Kısacası, İslâm'ı, dinamik ve hayat veren bir din olarak korumak ve nasıl korunacağını öğrencilerine ve gelecek nesillere öğretmek için çalışmış ve zahmetler çekmişlerdir. Sözü edilen programın ikinci bölümüne dönük olarak imamların faaliyeti şöyle özetlenebilir:


"Her dönemde İslâm toplumunun siyasî ve içtimaî durumuna uygun gerekli ön hazırlıkları yapıp en kısa zamanda veya ileriye dönük olarak çalışmalar yapıp yönetimi ele almak."


Ehlibeyt imamların yaşamı bunun mücadelesini vermekle geçmiş, bu uğurda yaşamış ve bu yolda da şehit edilmişlerdir.

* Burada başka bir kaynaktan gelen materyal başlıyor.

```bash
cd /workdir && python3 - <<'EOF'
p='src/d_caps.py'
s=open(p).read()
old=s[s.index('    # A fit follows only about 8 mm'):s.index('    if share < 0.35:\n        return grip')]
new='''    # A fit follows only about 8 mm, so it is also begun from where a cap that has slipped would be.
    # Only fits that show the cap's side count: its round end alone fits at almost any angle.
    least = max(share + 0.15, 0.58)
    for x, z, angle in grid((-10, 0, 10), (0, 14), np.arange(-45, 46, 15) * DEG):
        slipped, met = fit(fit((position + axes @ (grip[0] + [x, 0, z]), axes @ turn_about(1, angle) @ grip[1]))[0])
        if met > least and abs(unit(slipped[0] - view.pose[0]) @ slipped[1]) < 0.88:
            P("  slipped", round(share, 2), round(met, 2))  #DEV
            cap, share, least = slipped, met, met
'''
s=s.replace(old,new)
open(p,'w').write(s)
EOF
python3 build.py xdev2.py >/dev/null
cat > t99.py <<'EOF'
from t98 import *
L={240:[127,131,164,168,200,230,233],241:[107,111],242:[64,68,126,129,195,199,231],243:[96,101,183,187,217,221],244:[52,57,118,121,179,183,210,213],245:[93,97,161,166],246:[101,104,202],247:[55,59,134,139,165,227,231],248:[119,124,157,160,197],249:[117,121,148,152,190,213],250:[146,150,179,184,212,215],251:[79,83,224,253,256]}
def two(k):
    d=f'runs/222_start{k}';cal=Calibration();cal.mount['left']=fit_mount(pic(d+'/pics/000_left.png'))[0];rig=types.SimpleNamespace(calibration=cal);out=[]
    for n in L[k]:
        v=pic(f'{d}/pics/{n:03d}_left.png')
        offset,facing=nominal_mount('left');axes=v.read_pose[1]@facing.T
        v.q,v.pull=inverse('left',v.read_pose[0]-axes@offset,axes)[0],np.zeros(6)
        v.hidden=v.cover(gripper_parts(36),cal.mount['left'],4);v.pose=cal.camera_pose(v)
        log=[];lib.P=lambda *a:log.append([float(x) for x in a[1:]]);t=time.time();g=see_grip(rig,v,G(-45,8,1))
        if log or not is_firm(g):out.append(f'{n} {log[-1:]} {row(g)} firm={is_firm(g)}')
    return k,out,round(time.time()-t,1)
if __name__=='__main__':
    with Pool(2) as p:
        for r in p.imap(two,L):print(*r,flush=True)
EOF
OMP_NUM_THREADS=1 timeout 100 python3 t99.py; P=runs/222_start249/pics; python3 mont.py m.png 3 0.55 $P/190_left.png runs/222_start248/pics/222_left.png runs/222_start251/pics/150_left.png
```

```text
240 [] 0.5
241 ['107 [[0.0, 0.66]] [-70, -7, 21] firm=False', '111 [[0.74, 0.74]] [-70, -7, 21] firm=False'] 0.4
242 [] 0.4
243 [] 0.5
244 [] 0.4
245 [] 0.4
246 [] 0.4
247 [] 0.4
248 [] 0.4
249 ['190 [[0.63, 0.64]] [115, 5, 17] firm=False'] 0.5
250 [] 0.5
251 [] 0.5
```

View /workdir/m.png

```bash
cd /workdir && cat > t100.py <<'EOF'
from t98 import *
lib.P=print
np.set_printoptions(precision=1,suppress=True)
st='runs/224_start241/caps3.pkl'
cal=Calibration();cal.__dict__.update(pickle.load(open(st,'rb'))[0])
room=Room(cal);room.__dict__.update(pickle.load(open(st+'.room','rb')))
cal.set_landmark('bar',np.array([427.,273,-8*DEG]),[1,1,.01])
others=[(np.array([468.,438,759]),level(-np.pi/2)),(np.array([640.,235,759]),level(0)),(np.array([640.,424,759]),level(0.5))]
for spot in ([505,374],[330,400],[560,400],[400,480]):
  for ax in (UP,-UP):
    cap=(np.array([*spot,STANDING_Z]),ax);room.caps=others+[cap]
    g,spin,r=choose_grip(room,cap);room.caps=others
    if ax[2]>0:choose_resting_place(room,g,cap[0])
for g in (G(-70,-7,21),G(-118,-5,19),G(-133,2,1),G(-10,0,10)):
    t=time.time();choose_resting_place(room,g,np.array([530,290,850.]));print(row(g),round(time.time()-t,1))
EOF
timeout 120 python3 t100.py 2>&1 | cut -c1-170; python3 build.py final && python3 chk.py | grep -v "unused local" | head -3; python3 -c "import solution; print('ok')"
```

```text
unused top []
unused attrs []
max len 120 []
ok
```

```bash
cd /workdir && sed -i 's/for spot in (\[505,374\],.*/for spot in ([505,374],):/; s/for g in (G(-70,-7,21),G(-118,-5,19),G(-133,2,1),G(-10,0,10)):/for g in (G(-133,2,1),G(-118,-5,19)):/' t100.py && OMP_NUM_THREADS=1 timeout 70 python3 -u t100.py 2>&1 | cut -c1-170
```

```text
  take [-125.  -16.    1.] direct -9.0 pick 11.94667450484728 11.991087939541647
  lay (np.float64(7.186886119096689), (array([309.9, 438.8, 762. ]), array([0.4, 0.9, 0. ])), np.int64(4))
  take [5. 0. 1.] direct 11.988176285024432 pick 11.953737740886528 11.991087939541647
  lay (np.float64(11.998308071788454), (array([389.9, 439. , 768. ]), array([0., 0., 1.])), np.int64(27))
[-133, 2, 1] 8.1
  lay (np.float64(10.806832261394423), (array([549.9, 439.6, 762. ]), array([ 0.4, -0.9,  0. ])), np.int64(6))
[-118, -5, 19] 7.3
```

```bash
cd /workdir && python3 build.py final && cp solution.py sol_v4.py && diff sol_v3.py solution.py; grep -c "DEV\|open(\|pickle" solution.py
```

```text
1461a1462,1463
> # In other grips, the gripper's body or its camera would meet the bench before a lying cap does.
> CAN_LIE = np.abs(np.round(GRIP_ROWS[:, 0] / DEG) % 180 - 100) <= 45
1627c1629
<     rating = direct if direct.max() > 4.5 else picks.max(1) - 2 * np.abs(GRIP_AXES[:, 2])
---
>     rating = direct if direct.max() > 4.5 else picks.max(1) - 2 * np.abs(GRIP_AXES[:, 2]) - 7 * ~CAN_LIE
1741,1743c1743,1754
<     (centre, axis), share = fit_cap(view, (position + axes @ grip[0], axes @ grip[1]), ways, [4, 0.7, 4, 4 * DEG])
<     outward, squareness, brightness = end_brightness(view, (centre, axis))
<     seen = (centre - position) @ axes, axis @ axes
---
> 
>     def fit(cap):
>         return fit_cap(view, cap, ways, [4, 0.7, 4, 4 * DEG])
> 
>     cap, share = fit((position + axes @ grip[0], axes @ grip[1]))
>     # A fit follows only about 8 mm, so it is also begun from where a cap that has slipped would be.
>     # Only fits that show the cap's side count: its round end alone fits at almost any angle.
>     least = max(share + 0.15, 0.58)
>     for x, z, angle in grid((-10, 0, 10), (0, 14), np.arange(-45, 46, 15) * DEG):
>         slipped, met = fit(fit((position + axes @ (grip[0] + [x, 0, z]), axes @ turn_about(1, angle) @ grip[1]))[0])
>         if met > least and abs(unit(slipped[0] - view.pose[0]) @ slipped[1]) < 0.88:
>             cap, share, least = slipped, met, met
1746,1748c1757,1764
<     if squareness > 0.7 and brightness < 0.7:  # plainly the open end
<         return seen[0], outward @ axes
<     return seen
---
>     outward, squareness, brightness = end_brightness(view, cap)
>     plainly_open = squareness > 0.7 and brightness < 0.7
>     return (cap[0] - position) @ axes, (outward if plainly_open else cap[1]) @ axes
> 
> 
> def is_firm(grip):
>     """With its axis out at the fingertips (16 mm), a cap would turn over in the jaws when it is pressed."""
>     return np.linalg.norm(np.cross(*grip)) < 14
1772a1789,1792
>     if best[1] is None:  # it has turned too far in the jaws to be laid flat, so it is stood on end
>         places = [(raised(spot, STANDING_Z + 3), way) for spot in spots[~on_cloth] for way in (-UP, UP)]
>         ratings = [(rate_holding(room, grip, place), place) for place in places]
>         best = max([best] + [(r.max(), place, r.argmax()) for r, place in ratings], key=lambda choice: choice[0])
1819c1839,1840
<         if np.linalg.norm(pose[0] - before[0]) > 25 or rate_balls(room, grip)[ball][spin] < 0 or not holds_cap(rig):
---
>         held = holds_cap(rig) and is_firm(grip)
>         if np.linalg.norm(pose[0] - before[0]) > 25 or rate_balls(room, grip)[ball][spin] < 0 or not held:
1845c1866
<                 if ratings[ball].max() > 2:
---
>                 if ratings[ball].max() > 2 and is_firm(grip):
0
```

Mevcut tarihî belgeler bu mücadeleye tanıklık etmiş olmasaydı bile Şia, iman ve akidesi gereği bunun aksini düşünemez ve söyleyemezdi.

Kaynaklar

[1]- Bizzat gördüğüm kadarıyla bu hadisin içeriği sekiz hadiste tekrar edilmiştir; ancak hiç birinde senet nakledilmemiş, sadece olayın kendisi anlatılmış ve bununla yetinilmiştir. Ayrıca ravilerin, olayın gelişim esnasında orada bulunmadıkları kesin olmakla beraber olayı kimden naklettikleri de belli değildir. Sadece bir rivayette olay İmamdan nakledilir, bu rivayetinse senedi muvassak (güvenilir) değildir. (Bkz. Bihar'ul-Envar, Kamus'ur-Rical, c.9, s.509)

[2]- Mansur öldüğünde, altı yüz milyon dirhem ve on dört milyon dinar hazinesinde mevcut idi. (Asr'ul-Ezhar, s.60,70)

[3]- Mansur'un ikinci ve son veziri idi. Zeki, iş bilir, yetenekli ve yönetici ruhlu biriydi. Mansur'un ömrünün sonuna kadar (Hicri 158) vezirlik makamında kaldı. Mansur ve Abbasilere son derece bağlıydı. Mansur ve amcaları arasında cereyan eden dahili ihtilaflar ve saltanat kavgası sonucu gittikçe güçsüzleşen ve hatta yok olma tehlikesiyle burun buruna gelen Abbasi saltanatını bu krizden kurtaran Rabi oldu. Mansur'un son anlarında, Mansur adına hazırladığı vasiyet mektubunu düzenin bütün yönetici, vali ve büyüklerine sunarak Mansur'un oğlu Mehdi için biat aldı ve böylece de hilafeti kimseye kaptırmadan büyük bir hizmete imza atmış oldu. (Asr-ul Ezhar, s.59, 70)

[4]- Yahudi müsteşrik Filip yazmış olduğu "Arap tarihi" kitabında.

[5]- Rus tarihci ve araştırmacı Petroşifski "İran'da İslâm"adlı kitapta.

[6]- Resulullah'ın (s.a.a) vefat yılından İmam Hasan Askeri'nin (a.s) vefatına kadar ki imamlar silsilesi.

[7]- Hadid/25

[8]- İnsanın asil ve değişmez ihtiyaçları uyarınca tasarlanmış olması, İslâm dininin özelliklerinden biridir.